The reason I was out here in the first place is that I was doing a bit of volunteer work. One of the newer tenants in the mini-mall is the little Aloha Community Library, which was founded in 2011. Washington County doesn't have a single county-wide library system the way Multnomah County does. Instead, each city has its own library system, and in turn those systems are members of the Washington County Cooperative Library Service. This provides for common library cards, inter-library loans, and so forth, and funding through county-wide library levies, but cities are still responsible for siting, building and operating their own libraries. This arrangement is fine so long as you live in an incorporated city. Aloha never quite managed to incorporate, and adjacent cities have lost their former interest in annexing the area, so there was never anyone around with the power to create a library. So as usual Aloha just sort of went without, and residents got used to driving to downtown Hillsboro or Beaverton or up to Tanasbourne just to check out a book. That state of affairs went on for decades until someone finally had the bright idea of starting a nonprofit library outside the county system, and then applying to join once it was up and running. So far this seems to be working. In May 2014 the WCCLS system approved the library's application to join, conditional on passage of the upcoming 2015 library levy.

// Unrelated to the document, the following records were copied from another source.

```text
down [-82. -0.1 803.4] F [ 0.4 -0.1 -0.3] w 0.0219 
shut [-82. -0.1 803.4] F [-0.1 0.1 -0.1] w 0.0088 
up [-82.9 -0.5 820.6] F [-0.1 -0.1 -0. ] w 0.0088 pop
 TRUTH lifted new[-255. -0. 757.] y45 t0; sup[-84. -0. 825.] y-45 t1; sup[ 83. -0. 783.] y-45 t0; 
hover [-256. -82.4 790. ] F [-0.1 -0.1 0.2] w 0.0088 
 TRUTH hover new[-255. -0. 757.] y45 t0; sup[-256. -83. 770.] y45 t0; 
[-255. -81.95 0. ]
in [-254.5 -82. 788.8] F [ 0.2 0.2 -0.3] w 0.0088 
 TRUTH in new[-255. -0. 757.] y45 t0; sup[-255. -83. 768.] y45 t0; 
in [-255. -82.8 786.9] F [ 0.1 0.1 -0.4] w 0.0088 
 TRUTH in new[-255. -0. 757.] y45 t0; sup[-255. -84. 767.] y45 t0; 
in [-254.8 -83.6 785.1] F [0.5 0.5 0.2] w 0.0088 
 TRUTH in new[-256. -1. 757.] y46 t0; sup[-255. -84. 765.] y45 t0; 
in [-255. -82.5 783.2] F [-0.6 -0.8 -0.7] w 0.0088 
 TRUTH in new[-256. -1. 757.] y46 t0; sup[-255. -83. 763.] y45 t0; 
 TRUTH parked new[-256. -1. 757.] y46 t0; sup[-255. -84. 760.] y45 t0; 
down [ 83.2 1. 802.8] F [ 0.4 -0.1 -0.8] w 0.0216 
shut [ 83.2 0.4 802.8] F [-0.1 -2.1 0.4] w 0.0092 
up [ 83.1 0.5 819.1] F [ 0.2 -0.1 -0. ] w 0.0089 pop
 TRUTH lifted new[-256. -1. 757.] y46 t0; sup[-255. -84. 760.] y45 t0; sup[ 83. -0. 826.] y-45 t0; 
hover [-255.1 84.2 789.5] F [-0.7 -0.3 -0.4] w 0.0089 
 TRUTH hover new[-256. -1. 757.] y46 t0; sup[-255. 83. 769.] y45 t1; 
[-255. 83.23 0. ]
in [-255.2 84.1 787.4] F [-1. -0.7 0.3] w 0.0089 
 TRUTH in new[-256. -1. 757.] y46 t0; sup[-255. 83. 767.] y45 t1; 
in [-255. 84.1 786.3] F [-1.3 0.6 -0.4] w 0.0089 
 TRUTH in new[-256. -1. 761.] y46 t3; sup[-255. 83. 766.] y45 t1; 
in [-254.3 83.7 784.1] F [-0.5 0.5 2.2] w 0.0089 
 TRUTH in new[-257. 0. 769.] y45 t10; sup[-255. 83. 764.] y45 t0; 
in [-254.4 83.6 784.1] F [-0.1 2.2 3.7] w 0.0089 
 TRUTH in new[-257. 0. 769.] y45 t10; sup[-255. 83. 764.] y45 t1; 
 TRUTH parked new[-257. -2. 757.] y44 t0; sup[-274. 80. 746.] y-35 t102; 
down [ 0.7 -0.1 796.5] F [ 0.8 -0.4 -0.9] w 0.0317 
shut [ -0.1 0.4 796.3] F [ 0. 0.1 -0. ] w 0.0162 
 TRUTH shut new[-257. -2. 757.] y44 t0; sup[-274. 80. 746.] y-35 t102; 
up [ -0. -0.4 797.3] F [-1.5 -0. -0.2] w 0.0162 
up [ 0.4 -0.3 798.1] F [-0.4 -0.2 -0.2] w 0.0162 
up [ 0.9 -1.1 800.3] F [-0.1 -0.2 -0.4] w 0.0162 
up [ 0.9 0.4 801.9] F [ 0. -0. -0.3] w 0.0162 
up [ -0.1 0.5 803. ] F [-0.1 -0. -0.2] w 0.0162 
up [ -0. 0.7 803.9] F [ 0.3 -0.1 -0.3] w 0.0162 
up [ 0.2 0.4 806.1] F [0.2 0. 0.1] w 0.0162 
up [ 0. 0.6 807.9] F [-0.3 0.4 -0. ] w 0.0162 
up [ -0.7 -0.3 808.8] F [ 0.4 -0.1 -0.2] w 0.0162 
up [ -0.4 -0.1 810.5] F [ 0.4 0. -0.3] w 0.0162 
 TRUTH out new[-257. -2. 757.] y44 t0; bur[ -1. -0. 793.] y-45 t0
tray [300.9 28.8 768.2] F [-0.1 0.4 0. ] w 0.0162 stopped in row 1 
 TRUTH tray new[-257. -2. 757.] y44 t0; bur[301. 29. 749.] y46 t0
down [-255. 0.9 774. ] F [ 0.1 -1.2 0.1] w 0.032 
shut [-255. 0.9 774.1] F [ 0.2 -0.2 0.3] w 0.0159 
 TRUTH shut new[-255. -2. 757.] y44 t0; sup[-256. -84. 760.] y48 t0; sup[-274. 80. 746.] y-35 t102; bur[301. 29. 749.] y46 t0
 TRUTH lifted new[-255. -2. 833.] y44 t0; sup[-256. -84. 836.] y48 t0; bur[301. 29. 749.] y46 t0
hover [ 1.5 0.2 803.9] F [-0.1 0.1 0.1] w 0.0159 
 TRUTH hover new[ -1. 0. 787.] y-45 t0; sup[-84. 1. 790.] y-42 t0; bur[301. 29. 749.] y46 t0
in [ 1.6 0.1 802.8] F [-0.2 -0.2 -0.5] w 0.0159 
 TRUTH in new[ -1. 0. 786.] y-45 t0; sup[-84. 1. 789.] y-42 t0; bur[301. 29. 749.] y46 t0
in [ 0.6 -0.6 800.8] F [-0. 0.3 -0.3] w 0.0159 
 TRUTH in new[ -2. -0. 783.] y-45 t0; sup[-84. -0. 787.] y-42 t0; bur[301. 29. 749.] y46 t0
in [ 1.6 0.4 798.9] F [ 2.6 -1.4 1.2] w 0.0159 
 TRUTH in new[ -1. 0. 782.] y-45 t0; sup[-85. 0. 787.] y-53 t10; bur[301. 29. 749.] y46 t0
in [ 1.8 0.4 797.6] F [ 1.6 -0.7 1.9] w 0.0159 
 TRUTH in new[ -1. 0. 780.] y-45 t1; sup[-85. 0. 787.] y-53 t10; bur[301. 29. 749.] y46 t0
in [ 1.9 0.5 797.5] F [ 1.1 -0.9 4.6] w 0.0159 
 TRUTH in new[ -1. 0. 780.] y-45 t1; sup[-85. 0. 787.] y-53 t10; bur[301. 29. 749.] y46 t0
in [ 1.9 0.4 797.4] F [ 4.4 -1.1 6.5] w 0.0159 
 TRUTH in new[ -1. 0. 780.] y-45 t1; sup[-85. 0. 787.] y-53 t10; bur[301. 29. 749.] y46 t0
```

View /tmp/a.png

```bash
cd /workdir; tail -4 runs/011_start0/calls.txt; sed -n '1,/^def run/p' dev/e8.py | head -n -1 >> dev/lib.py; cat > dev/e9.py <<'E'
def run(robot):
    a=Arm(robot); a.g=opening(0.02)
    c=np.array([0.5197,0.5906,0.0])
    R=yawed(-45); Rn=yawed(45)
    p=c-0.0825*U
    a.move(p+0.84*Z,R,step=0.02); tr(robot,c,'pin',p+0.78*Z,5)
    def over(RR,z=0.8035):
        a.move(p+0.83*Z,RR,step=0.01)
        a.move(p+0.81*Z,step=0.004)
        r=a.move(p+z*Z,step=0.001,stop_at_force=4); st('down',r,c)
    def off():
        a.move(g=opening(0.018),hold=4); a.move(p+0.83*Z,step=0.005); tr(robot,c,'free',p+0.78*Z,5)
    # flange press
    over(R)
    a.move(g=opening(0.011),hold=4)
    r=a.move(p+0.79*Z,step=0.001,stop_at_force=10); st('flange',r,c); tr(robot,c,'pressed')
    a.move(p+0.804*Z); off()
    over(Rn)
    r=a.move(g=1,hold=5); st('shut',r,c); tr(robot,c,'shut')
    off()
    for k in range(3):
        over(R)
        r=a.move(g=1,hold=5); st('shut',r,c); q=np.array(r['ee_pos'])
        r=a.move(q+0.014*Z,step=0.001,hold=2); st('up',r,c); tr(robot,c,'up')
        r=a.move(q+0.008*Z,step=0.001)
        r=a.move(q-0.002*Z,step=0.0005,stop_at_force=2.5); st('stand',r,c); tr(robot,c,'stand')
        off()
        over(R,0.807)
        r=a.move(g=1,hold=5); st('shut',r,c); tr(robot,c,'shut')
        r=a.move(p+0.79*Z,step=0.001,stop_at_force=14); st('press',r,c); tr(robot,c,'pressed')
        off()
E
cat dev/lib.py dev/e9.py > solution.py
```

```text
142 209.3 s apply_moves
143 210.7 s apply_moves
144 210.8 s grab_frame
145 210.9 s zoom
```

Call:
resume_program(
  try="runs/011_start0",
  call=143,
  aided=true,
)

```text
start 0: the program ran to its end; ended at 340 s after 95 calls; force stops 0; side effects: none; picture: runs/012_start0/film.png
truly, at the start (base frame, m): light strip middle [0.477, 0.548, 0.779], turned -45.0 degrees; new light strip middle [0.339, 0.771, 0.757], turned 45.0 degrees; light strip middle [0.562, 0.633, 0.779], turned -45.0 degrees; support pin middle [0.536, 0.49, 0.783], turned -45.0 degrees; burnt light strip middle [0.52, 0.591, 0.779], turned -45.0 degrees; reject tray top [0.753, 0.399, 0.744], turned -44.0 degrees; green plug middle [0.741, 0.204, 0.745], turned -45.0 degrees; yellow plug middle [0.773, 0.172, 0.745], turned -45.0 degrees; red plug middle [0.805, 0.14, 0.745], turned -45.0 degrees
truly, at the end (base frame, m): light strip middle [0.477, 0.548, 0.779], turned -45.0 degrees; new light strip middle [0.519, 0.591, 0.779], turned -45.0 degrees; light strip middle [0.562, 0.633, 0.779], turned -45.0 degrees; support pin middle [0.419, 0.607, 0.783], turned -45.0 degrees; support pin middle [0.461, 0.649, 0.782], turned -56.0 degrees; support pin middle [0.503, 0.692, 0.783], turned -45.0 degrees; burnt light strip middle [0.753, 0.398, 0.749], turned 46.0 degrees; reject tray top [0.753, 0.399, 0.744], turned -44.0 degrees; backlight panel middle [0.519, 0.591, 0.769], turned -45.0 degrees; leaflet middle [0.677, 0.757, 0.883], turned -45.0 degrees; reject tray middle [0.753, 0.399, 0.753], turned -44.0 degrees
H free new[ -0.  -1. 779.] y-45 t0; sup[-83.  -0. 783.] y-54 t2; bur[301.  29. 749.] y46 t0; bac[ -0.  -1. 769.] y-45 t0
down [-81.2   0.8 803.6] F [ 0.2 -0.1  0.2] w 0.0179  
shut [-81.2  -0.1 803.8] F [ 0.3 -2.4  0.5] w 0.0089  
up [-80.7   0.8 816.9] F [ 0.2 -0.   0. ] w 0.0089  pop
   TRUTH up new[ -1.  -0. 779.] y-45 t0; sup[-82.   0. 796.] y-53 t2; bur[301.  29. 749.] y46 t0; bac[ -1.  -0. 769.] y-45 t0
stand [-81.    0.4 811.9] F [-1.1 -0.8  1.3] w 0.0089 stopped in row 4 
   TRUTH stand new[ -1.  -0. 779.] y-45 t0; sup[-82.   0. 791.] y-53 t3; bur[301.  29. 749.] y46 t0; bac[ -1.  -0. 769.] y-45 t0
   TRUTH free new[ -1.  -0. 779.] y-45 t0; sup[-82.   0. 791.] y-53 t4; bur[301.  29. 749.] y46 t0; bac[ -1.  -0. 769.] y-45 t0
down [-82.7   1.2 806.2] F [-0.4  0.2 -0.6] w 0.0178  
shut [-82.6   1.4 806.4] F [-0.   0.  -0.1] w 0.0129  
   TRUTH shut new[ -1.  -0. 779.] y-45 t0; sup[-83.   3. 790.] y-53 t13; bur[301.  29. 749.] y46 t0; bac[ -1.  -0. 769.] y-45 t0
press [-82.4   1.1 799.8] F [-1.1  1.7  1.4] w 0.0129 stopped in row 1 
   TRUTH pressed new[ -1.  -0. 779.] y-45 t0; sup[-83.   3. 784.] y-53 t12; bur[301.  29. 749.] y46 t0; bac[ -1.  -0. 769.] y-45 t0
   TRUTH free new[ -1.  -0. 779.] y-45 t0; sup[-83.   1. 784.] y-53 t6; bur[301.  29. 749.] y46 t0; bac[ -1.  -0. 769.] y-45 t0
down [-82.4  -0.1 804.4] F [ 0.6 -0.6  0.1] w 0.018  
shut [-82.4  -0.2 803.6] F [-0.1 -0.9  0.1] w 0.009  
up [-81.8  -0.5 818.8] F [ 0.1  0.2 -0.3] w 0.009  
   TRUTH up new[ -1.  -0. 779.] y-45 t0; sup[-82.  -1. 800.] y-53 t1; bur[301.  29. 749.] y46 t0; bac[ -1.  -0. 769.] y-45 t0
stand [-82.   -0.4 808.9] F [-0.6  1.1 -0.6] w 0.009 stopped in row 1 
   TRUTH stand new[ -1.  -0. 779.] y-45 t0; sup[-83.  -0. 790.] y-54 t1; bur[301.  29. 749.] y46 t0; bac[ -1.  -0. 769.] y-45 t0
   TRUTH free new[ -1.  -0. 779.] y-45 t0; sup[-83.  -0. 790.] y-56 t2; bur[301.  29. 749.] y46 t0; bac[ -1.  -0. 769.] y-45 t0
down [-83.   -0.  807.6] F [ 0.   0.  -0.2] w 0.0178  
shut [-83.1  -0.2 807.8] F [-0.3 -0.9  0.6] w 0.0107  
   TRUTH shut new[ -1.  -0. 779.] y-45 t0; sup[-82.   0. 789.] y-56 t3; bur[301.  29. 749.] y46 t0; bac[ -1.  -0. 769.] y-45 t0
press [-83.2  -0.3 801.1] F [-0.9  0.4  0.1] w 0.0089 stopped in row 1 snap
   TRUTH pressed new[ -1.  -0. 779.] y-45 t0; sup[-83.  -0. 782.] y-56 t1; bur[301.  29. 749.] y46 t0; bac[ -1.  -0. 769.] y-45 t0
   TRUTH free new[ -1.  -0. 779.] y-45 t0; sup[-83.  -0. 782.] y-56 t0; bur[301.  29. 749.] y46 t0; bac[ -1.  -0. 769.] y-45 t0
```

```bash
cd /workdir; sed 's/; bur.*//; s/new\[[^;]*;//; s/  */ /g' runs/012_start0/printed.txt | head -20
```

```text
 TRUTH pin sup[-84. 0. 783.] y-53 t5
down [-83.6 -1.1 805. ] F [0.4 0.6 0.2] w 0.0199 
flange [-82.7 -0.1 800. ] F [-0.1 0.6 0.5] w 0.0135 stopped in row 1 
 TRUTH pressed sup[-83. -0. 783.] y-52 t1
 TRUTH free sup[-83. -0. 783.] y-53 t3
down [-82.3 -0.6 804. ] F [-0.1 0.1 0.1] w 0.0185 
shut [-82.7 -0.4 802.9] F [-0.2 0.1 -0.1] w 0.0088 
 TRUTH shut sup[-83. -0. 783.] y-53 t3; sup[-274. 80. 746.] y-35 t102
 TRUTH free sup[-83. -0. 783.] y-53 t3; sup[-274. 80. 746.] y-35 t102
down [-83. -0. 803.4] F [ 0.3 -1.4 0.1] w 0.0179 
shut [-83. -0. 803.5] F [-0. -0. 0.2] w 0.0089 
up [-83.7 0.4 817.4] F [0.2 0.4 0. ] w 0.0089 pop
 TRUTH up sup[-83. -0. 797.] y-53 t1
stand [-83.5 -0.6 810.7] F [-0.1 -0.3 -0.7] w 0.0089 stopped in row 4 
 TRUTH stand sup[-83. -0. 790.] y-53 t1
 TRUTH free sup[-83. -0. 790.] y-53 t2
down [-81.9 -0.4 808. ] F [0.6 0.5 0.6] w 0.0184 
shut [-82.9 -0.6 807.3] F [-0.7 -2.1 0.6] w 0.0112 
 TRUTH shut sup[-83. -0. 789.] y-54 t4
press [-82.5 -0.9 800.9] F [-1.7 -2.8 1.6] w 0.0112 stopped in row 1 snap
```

As for why I was volunteering, I actually grew up in Aloha, wayyy out here in the distant 'burbs. The Aloha library would have been a short bike ride from home, if only it had existed when I was a kid. (A helmetless and unsupervised bike ride, I should add, because it was the 1970s). I would have loved it. What's more, they somehow inherited a full set of the short-lived Aloha Breeze newspaper, which was founded in 1974 and absorbed by the Hillsboro Argus in 1983. I asked about it and was told they're looking into scanning the paper and making it available online. Which would be kind of fun, since the paper actually interviewed me (with a photo and everything) when I was in 6th grade and did very well in the school district spelling bee. In any case, if you feel like going to their upcoming book sale fundraiser (September 24th-27th), be aware that I helped semi-alphabetize the fiction section. If you can't find what you're looking for, I'm pretty sure it's that other guy's fault.